America’s Strength in Doubt: A Bleak Future Ahead for Nations in the Coming Years

Oxford University professor Peter Frankopan confirmed the beginning of the deterioration of relations between the West and the countries of the Southern Hemisphere and the acceleration of the change in the world order and the rapprochement between Moscow and Beijing.

Frankopan said in an article entitled “Will Putin Win?” published by the British magazine The Spectator that the conflict “was the moment of one of the largest redistributions of wealth in history, allowing countries with large reserves of energy resources to achieve excess profits, which in turn led to accelerating change in the global system.

The professor notes that both the conflict itself and the way Western countries dealt with it “created huge opportunities for Sino-Russian cooperation.”

According to him, the two countries are united by “a joint emphasis on the importance of stability and the idea that they promote that the West is a destroyer, that it is unpredictable and unstable.”

Russia and China

And he added that Moscow’s anti-American rhetoric echoed in the former colonies, and vaccine diplomacy in the Russian Federation and China during the Covid-19 epidemic allowed them to significantly strengthen their positions in Africa, Latin America and Southeast Asia. .

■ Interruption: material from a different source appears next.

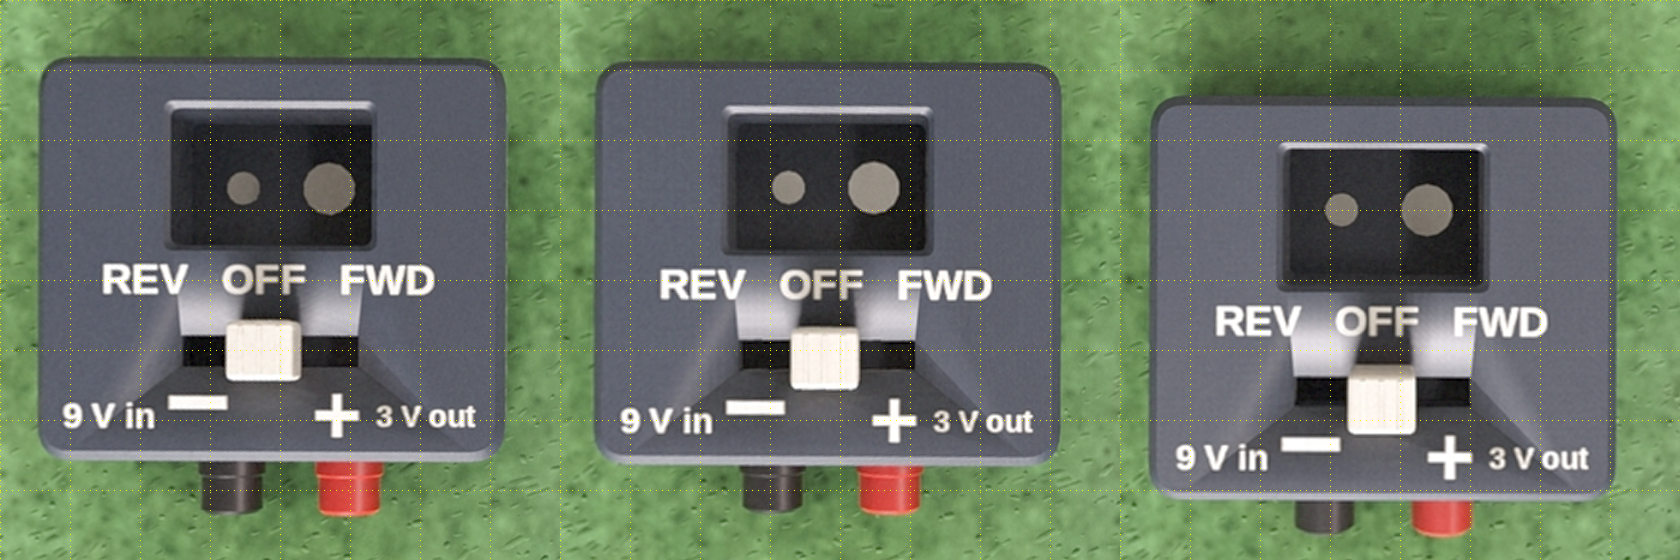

Noting at the same time that Washington suffered in this aspect when it bought vaccines and rapid test kits and gave up patents for their development.

Countries that “have long questioned American power,” Frankopan said, are also gravitating toward the image of multipolarity, in which “the United States will no longer be the world’s policeman.”

And the professor at Oxford University believed that the backbone of the Western alliance was still strong, “but he failed to enlist the support of many countries that refused to take sides.”

For example, in March last year, 25 African countries did not vote to “condemn” the actions of the Russian Federation at the session of the UN General Assembly, despite “colossal pressure from the West.”

gloomy prospects

In another context, Frankopan questions the “common belief” among Ukraine’s allies that “Russia is suffering economic and military defeat.”

He points out that some successes achieved by the Ukrainian security forces cannot compensate for the heavy losses, and despite the promises of Western leaders to transfer new weapons to Kiev in order to “finish what has been started”, “the prospects for the coming week, from months to years, do not look bright at launch “.

Russia, whose GDP fell much less than expected last year, also has more human and financial resources than Ukraine and looks like a preferred candidate in a “war of attrition,” according to the expert.